Partial or wholesale expulsions will be no more effective than gunships in stemming the exodus of young west African men attempting to reach Europe. Deterrence is not what is needed – at least, not against the migrants. And based on how development aid has been spent for the past 50 years in departure countries such as Gambia and Sierra Leone – or Mali, where I live – increasing it will not make much difference either.
Targeting the traffickers in Libya may temporarily reduce their activity in the Mediterranean. But, like ticket touts, they will be replaced. Even an effective clampdown, were it possible, would only move the problem down a bit. Algeria, Morocco and Tunisia are already dealing with explosive levels of youth unemployment.
The sub-Saharan migrants are determined. Before heading out to sea, they have already crossed the Sahara – a journey that may kill more travellers than the Mediterranean. West African migrants I have spoken to are not fleeing poverty. They are in revolt: against injustice, indignity, impunity and institutionalised corruption. Nor are they likely to be benefit scroungers – the humiliation of depending on others is precisely what they are leaving behind.
I have met young men on the move and men who have stayed behind and joined armed groups, some of them jihadist. Their stories are similar. For many in Mali, emigrating or joining an armed group – for a salary, sometimes just for a weapon – are fast becoming the only options. Zaparo, 26, is rebuilding the wall of a school in Gao, in the north-east of Mali. The 40-day contract pays $2 (£1.36) a day. Like thousands of young men in a country with no industrial base, his dream is to join the army. At his last recruitment day, he gained top marks in all the physical and written tests. “I knew my roll number and when they called it, another man’s name was next to it. He got on the bus instead of me. He was the son of a Somebody.’’ After that experience, Zaparo joined an armed group, which he has since escaped from.How long will he tolerate being a jobbing labourer on survival money?
I also met Theodis Windel Dennis, a Liberian, just before he boarded an open lorry for a six-day desert crossing to Algeria. Aged 26, he is a high-school graduate with a diploma in construction. He wants to “work for money’’ in Algeria or Morocco. For many migrants at this stage in the journey, Europe is not the objective; it is only when they discover there is no work in north Africa that they decide to cross. Dennis’s family raised $1,100 (£750) for him to travel.
Industrialise Africa? Encourage foreign investment? Yes, but … Mali is one of the poorest countries in the world, with illiteracy levels of up to 80% among girls, but also Africa’s third-largest gold producer. One foreign mining company tried to offer minimum monthly salaries of 70,000 CFA francs (£95), only to be told by the mines ministry that the entry wage should be no higher than for public sector workers: 45,000 CFA francs (£61). There are arguments for keeping lowly-paid nurses and teachers in their jobs, but you cannot live on £60 a month.
Corruption and nepotism are endemic. In hospitals, you buy your queuing ticket. Even if you study hard, you won’t get your baccalaureate on merit; it will cost up to $600 (£410). Traffic police use the highway code as a price list for bribes. Issa, a Malian who works for an international charity, told me about a mayor in the north of the country who wanted five boreholes in his village. He approached five donors and they all agreed. He had one borehole sunk and five plaques made.

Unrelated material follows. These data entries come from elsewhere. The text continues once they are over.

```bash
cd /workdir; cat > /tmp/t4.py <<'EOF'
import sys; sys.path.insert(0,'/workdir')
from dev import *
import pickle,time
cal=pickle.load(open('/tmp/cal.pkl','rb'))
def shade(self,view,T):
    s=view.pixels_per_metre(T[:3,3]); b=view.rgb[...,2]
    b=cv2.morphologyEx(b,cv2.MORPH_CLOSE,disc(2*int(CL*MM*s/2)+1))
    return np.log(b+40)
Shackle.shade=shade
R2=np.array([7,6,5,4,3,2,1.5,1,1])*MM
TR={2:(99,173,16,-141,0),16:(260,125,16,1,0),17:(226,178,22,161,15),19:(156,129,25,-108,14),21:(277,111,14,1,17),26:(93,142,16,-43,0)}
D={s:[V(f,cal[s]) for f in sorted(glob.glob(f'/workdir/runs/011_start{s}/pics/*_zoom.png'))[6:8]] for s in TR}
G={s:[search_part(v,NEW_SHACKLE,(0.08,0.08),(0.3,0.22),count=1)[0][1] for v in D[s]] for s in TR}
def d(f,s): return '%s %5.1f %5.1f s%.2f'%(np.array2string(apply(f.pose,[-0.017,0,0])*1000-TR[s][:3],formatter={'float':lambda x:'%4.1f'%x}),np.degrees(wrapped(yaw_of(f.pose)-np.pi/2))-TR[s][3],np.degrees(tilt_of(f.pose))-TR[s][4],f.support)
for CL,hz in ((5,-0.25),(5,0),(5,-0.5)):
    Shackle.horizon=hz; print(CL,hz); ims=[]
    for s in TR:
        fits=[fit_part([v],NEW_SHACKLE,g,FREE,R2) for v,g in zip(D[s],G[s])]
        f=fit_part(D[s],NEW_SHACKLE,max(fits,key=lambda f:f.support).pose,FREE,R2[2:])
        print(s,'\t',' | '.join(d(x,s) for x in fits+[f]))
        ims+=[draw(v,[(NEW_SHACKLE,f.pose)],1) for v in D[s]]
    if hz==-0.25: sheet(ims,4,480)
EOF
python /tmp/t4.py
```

The rot starts at the top. Six months after Ibrahim Boubacar Keita’s extravagant election campaign won him the presidency, the IMF discovered he had bought a $40m presidential jet, even though Mali already had one. Donors briefly suspended support, while the IMF set a must-do-better checklist. It was a rare show of authority. But President Keita is still jetsetting around the world.
His election in August 2013 was rubber-stamped by the EU because it needs to deal with “democratically elected’’ governments. This opens the aid channels – worth $900m (£615m) a year in Mali’s case. But scrutiny remains minimal. Diplomats admit they struggle to find ways for their aid to be well spent. At the same time, the international community seems driven by wanting to be seen as the biggest, most visible donor; the most prolific signer of blank cheques.
Malians are third on the list of those being plucked out of the seas around Sicily. Of course they are: Malians send home around $800m (£550m) per year – money that goes straight to the family, or to the village. But like aid, this money subsidises the Malian government as it continues to treat its people with contempt.
People in Europe must not turn a blind eye to the drownings in the Mediterranean, but nor should they be guilt-tripped by these sickening scenes. The same politicians who, in the name of the taxpayer, demand nit-picking levels of austerity at home are failing to challenge the corrupt leaders whose citizens are fleeing. Aid worsens corruption, and corruption in turn deters investment. Taxpayers should not tolerate this either.
Alex Duval Smith is a freelance foreign correspondent, currently based in Mali.